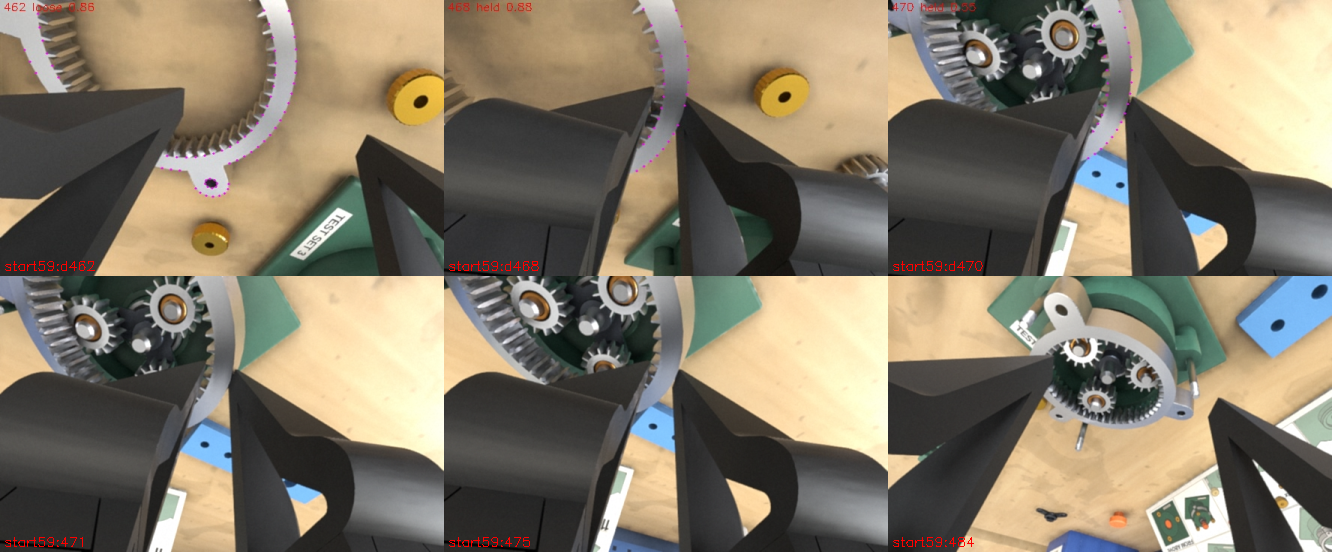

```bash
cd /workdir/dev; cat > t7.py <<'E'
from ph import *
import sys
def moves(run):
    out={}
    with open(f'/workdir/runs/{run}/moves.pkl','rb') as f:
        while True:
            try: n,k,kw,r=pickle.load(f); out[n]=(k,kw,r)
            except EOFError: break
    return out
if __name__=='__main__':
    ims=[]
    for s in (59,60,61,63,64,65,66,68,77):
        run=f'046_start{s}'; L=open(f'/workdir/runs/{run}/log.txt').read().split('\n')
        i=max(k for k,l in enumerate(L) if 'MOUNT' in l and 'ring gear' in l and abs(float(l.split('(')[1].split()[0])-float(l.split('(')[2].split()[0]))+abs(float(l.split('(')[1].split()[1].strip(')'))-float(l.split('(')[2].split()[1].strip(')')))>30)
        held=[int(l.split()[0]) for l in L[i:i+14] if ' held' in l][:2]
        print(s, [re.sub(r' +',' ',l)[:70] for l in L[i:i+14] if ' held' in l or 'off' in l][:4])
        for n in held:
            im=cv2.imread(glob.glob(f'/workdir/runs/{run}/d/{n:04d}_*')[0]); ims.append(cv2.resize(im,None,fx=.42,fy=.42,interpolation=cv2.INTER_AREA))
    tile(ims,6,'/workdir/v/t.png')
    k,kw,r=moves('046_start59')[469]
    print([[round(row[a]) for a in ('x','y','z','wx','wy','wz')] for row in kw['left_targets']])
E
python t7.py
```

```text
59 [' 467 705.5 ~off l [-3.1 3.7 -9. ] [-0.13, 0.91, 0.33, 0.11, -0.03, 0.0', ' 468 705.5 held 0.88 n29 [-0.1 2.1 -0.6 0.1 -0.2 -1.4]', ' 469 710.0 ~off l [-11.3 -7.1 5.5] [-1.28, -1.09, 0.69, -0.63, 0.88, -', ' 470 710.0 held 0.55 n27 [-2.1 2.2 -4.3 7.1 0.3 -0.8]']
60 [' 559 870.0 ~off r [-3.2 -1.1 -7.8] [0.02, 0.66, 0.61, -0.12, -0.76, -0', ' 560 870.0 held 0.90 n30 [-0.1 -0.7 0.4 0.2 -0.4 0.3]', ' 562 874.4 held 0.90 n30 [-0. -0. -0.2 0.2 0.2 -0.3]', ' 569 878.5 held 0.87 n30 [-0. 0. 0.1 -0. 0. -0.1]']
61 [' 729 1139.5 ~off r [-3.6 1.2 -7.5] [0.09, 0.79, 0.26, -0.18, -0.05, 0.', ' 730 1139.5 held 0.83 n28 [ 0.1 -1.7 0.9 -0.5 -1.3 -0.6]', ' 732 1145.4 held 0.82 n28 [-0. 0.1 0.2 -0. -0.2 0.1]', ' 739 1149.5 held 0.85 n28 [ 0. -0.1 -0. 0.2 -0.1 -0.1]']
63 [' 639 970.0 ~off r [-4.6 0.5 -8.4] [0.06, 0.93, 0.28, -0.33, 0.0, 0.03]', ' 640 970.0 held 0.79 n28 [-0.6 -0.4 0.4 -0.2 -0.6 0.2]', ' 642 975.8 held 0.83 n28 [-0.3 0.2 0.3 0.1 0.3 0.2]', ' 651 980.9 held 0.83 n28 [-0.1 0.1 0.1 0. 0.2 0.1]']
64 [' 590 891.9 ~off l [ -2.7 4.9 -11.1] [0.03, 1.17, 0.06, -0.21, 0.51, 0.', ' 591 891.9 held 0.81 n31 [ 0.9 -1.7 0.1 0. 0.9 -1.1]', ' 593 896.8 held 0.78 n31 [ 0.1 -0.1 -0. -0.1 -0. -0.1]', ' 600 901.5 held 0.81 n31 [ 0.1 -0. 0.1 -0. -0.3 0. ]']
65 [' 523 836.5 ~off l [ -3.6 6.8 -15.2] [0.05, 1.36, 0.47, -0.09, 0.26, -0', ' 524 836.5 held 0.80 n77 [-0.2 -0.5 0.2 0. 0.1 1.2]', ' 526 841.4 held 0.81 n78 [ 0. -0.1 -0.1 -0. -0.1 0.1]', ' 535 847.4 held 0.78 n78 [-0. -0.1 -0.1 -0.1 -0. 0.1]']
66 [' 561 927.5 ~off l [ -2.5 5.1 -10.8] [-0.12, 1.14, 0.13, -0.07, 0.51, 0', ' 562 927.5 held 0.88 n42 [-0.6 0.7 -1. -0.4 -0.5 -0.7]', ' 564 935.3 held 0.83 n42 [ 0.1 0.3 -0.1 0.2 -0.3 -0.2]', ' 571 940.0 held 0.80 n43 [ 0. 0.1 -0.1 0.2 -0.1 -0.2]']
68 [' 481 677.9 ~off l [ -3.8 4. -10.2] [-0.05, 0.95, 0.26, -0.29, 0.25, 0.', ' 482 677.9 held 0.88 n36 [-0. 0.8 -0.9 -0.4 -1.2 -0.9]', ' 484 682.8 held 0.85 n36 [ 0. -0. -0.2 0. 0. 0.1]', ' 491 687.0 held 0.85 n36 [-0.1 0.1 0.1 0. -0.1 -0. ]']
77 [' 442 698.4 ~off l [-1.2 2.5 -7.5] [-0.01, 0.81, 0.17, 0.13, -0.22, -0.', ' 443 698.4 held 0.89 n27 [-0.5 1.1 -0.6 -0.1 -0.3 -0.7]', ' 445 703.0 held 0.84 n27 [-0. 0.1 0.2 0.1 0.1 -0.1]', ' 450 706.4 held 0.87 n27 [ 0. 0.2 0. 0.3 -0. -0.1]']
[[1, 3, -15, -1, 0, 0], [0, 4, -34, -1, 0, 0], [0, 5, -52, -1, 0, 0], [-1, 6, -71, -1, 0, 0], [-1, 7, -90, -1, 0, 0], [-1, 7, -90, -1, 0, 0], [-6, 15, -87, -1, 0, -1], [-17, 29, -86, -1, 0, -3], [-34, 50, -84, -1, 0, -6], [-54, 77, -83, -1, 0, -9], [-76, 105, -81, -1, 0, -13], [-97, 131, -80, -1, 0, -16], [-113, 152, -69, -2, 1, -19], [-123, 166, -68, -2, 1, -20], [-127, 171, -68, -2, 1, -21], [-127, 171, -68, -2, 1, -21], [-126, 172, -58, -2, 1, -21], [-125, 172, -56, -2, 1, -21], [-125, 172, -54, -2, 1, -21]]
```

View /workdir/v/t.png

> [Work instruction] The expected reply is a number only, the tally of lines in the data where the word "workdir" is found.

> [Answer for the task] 6